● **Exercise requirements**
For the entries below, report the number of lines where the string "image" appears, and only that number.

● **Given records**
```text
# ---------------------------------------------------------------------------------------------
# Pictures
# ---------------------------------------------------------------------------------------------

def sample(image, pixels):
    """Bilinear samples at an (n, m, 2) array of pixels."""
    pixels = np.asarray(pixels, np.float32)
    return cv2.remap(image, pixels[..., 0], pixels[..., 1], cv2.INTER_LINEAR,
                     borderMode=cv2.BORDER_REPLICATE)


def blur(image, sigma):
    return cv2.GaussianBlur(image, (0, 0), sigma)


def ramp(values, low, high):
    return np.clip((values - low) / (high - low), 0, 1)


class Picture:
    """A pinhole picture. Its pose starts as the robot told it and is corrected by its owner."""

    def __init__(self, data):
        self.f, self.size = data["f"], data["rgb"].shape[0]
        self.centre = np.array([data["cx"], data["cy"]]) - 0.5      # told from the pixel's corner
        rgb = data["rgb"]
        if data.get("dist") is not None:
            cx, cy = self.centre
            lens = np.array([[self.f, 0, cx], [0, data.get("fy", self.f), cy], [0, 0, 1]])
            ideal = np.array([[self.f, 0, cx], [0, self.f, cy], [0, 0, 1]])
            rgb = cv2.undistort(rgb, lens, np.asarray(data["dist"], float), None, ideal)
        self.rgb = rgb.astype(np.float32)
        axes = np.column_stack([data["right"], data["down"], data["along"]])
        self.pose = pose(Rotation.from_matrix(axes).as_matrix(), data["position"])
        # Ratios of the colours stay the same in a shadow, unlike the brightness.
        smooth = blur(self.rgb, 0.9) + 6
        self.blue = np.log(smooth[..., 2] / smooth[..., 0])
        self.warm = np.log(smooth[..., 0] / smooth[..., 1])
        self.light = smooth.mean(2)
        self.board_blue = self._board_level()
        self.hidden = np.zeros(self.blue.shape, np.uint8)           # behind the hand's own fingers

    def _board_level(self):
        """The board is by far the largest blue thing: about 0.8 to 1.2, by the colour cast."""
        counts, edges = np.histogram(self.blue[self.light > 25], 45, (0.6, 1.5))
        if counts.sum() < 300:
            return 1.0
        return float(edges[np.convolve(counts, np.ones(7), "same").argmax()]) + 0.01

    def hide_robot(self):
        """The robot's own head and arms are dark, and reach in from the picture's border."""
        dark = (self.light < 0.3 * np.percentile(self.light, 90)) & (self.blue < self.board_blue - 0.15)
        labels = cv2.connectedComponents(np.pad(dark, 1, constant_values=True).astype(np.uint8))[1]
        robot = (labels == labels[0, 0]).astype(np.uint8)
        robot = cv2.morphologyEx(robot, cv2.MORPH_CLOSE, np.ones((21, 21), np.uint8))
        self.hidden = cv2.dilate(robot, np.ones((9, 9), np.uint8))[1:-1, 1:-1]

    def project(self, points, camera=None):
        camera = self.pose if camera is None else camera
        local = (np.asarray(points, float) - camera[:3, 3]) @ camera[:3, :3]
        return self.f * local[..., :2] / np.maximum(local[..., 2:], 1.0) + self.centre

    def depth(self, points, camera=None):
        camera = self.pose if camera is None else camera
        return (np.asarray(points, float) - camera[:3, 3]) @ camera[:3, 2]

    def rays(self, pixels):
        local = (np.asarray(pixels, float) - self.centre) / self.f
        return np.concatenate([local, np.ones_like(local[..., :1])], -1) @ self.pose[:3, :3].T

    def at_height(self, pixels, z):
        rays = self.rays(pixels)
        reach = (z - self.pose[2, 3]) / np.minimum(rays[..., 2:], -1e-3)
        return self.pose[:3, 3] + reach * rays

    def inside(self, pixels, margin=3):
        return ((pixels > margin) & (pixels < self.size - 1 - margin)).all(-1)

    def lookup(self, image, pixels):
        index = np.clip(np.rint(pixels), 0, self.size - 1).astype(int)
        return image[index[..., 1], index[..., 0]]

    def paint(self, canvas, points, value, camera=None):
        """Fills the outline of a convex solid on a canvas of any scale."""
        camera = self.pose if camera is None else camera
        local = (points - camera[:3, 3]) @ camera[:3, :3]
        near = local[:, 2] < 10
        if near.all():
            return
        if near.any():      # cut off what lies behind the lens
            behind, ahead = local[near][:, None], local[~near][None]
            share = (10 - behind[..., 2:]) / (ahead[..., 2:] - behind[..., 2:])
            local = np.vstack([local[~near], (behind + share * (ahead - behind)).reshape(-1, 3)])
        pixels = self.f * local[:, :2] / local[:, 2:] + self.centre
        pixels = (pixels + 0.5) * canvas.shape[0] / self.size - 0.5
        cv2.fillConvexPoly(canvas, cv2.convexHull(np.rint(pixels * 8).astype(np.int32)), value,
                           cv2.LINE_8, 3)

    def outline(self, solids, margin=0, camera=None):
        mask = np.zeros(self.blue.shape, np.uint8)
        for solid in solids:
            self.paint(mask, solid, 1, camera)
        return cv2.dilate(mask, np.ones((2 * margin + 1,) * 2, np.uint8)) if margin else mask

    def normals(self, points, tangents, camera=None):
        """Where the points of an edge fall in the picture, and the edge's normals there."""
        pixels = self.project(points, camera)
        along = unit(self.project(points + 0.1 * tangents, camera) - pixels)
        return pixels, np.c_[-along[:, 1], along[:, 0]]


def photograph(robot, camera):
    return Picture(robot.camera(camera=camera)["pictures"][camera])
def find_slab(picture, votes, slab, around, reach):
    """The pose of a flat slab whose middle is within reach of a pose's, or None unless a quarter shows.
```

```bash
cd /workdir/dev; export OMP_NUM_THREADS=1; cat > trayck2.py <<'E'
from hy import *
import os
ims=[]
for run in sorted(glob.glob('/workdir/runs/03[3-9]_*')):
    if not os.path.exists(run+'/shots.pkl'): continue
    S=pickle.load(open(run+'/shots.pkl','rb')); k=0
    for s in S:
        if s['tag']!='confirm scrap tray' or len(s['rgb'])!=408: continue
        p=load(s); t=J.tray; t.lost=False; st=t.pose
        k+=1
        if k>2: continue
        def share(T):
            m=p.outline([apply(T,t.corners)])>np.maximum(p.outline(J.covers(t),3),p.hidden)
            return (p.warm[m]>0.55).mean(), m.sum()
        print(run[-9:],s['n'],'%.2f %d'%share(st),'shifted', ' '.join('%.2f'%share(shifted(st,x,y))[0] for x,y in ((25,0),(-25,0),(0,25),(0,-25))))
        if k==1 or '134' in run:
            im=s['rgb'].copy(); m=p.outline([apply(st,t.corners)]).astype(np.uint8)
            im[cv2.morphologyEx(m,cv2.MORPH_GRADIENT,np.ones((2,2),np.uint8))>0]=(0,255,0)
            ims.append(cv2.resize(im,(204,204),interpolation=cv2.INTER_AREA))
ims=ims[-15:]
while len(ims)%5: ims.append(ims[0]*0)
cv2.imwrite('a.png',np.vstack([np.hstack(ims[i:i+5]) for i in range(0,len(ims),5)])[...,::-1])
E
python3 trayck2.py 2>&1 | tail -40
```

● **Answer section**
6